Compound Bows vs. Crossbows vs. Rifles

Shangobango

Well-known member
Joined
Aug 5, 2019
Messages
1,947
Location
Louisiana
Not desiring to derail the thread on the political shenanigans by some politicians looking for preferential treatment, I thought I would throw this up. As someone who has taken a few animals with a crossbow that I bought due to an injured shoulder, I find the topic interesting.

My contention is that saying shooting a crossbow is just like shooting a rifle is very much overstating a crossbow's abilities. I also contend that saying shooting a crossbow is not much different than shooting a compound is very much understating a crossbows abilities.

The main reason I take issue with saying shooting a crossbow is like shooting a rifle is physics. That statement completely ignores the difference in the velocity, weight, and size of the projectiles involved with the two weapons.

I also contend that lugging around even one of the narrow axle to axle crossbows is tedious. I think they are pretty impractical for spot and stalk hunting in the vast public lands of the west because of this, especially if you want to carry around some sort of trigger stick or monopods to have a readily accessible solid rest, which is all but required to make some of the fantastical shots some believe the crossbow consistently capable of.

Thoughts?
 
Last edited:
one of my hunting partners took a crossbow on our Wyoming hunt last fall. He has some vision issues due to diabetes and was having trouble focusing on a bow sight but could focus on the crossbow scope.

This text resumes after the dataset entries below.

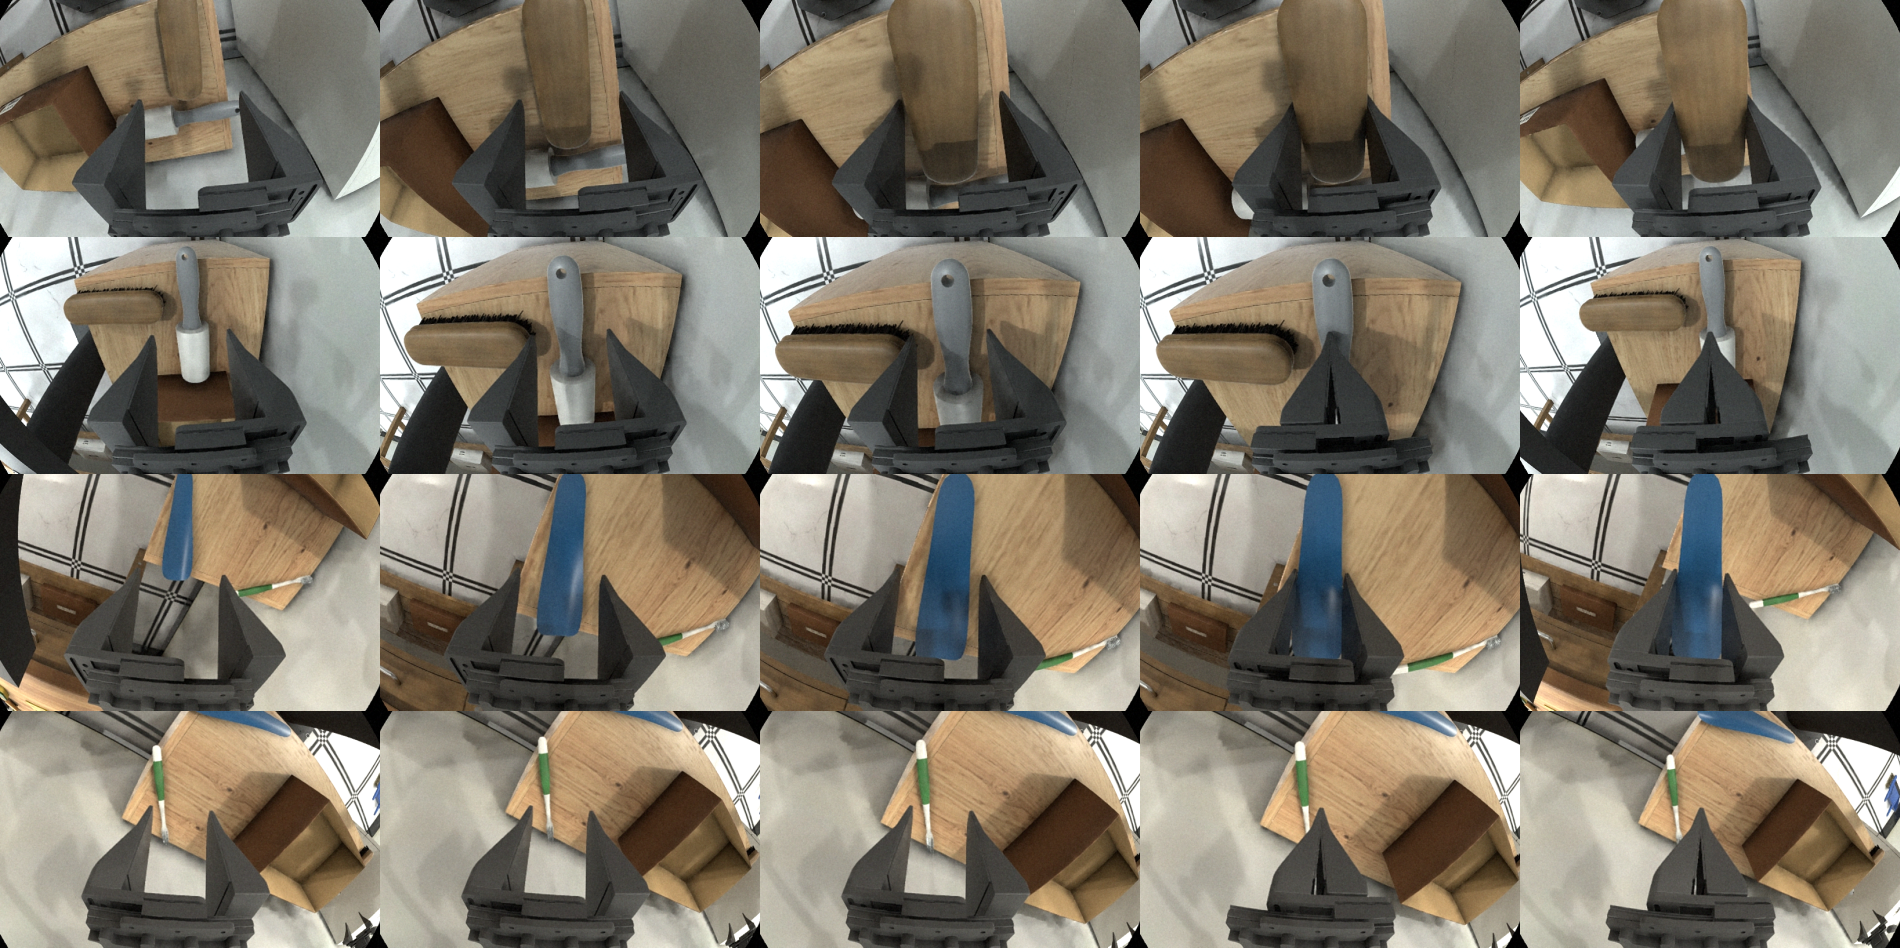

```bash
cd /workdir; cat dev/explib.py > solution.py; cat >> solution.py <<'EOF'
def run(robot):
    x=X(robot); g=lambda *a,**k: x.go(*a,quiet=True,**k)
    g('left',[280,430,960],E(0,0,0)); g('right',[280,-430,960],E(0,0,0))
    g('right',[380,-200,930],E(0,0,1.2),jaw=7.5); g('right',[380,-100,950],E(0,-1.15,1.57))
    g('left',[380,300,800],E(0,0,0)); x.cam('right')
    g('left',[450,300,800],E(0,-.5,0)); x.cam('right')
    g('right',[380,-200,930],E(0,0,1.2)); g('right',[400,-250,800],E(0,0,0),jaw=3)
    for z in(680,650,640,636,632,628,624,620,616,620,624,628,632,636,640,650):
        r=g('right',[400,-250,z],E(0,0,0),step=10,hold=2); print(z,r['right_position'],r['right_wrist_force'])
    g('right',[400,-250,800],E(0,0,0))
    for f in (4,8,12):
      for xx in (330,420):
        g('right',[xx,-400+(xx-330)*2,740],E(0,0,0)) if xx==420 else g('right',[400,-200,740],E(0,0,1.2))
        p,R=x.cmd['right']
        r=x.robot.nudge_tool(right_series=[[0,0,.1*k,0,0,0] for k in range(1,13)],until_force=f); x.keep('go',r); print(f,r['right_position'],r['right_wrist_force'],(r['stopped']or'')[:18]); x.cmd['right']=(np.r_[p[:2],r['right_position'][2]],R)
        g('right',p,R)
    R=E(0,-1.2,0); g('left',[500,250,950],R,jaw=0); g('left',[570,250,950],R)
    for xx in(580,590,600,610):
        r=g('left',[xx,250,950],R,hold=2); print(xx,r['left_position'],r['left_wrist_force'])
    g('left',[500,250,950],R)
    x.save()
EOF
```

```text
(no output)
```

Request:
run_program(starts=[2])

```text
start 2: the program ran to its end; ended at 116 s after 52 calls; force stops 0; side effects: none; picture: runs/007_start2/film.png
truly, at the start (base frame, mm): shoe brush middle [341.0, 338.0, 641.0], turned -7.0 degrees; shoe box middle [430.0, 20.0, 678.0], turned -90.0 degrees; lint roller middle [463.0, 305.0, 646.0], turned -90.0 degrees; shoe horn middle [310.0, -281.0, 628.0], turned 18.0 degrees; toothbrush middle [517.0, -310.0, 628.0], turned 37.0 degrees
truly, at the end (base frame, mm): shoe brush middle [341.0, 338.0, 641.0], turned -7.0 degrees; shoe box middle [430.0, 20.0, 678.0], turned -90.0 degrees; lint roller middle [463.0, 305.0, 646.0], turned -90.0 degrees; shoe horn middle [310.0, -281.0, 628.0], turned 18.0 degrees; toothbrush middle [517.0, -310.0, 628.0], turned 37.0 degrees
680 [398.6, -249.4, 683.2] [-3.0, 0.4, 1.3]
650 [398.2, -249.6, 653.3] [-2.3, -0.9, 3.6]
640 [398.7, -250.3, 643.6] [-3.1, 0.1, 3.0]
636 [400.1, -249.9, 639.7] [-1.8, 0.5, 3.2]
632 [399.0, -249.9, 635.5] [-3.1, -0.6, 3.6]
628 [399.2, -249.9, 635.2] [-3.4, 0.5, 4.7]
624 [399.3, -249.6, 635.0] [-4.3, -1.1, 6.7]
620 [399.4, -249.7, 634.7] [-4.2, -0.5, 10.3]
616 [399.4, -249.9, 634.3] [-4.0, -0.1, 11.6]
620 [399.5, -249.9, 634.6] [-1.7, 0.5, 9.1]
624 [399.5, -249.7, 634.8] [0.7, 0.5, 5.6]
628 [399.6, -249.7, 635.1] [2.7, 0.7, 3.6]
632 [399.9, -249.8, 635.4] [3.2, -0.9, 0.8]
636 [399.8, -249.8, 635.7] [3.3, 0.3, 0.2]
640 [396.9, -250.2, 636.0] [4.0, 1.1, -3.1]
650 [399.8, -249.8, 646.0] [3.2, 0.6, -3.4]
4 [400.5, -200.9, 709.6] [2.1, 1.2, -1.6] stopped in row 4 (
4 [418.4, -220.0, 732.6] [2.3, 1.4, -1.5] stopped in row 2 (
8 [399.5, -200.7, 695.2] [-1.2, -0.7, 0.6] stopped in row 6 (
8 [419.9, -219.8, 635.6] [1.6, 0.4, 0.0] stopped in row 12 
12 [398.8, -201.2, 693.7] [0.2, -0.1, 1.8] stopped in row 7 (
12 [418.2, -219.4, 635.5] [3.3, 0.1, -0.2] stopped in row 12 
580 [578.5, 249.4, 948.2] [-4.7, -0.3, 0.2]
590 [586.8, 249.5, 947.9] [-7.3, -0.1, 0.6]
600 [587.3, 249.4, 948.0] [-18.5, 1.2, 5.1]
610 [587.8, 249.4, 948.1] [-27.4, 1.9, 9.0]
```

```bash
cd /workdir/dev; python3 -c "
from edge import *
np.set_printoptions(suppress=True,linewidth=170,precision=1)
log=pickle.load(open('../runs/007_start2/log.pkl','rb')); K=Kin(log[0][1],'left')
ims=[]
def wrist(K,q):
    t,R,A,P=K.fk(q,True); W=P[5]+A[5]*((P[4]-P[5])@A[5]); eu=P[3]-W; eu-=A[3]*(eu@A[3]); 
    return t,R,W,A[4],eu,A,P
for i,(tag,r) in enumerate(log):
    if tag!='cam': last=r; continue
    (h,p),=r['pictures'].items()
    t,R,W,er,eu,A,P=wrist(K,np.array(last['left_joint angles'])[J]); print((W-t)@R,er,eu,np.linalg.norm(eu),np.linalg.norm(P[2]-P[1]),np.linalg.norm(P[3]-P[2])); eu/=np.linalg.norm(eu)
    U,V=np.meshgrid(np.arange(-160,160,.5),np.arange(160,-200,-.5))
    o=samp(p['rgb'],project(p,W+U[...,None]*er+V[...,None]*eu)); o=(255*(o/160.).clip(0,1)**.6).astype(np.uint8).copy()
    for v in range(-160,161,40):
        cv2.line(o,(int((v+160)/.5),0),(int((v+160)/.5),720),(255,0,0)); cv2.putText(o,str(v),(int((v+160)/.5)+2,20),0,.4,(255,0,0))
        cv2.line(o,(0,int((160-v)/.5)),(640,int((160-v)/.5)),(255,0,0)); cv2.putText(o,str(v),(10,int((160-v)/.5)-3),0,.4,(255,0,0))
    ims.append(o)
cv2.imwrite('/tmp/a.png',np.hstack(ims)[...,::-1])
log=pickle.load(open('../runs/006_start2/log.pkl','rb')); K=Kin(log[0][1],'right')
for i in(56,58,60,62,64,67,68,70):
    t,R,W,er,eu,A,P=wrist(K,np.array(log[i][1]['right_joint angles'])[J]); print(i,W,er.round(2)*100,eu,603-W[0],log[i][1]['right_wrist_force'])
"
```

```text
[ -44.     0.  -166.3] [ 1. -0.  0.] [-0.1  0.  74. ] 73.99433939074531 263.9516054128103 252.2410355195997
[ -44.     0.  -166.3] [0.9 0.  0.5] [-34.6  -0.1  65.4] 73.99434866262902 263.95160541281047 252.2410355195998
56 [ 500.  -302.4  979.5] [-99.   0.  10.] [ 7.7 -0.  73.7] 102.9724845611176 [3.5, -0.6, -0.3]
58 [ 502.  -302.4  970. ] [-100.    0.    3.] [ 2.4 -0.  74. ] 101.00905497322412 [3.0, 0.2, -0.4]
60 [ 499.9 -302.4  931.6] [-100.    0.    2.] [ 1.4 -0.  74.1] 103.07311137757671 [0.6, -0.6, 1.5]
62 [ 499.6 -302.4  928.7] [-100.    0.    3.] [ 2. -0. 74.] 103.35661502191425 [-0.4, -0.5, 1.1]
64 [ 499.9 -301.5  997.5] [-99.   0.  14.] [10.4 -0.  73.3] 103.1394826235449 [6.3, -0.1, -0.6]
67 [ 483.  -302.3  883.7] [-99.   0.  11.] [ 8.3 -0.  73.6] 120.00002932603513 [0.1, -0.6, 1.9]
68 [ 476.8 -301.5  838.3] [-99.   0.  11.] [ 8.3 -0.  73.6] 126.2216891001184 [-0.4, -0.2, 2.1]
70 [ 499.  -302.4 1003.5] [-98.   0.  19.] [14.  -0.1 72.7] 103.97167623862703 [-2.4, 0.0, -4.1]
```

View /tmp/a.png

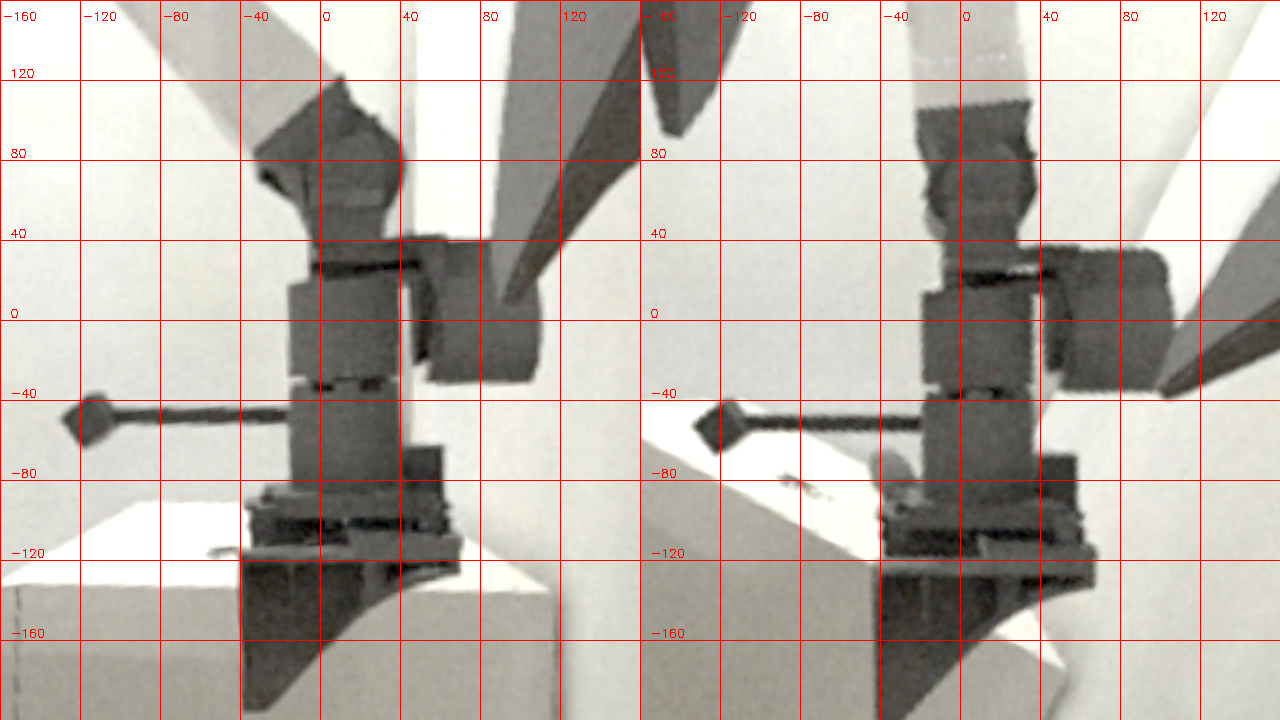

It was a real pain in the rear to deal with, I guess it could be advantageous if you carried it cocked all day but that didn’t seem like a good idea. Long story short, he decided that 70 yards was the absolute max he’d take a shot, mostly due to concerns on penetration. Unfortunately, even with the magic crossbow he still couldn’t quite get a shot on a bull - crossbow or not they’ve got to come into a shooting lane. Again, maybe the crossbow would have been an advantage had we sat water all week, but if you’re on the move they are not that great. My .02
 
When I say it’s like shooting a rifle I mean it’s point and shoot. Definitely not meaning that it has capability similar to a high powered long range rifle. I would say more like a really low powered rifle say like a large caliber air rifle?
 
The point I was trying to make was that a crossbow has more in common and similarity to a gun than a bow simply because you don’t have to draw it. That simple movement has hosed a chit ton of archery hunters over the years that being said I can see others point about the unwieldy ness and weight of a crossbow.
 
I know almost nothing about crossbows. However, two years ago my father-in-law had a shoulder reconstructed and for one year had a permit to hunt with one in Arizona. I watched him take it out of the box and shoot a paper plate size group at 60 yards having never shot one before.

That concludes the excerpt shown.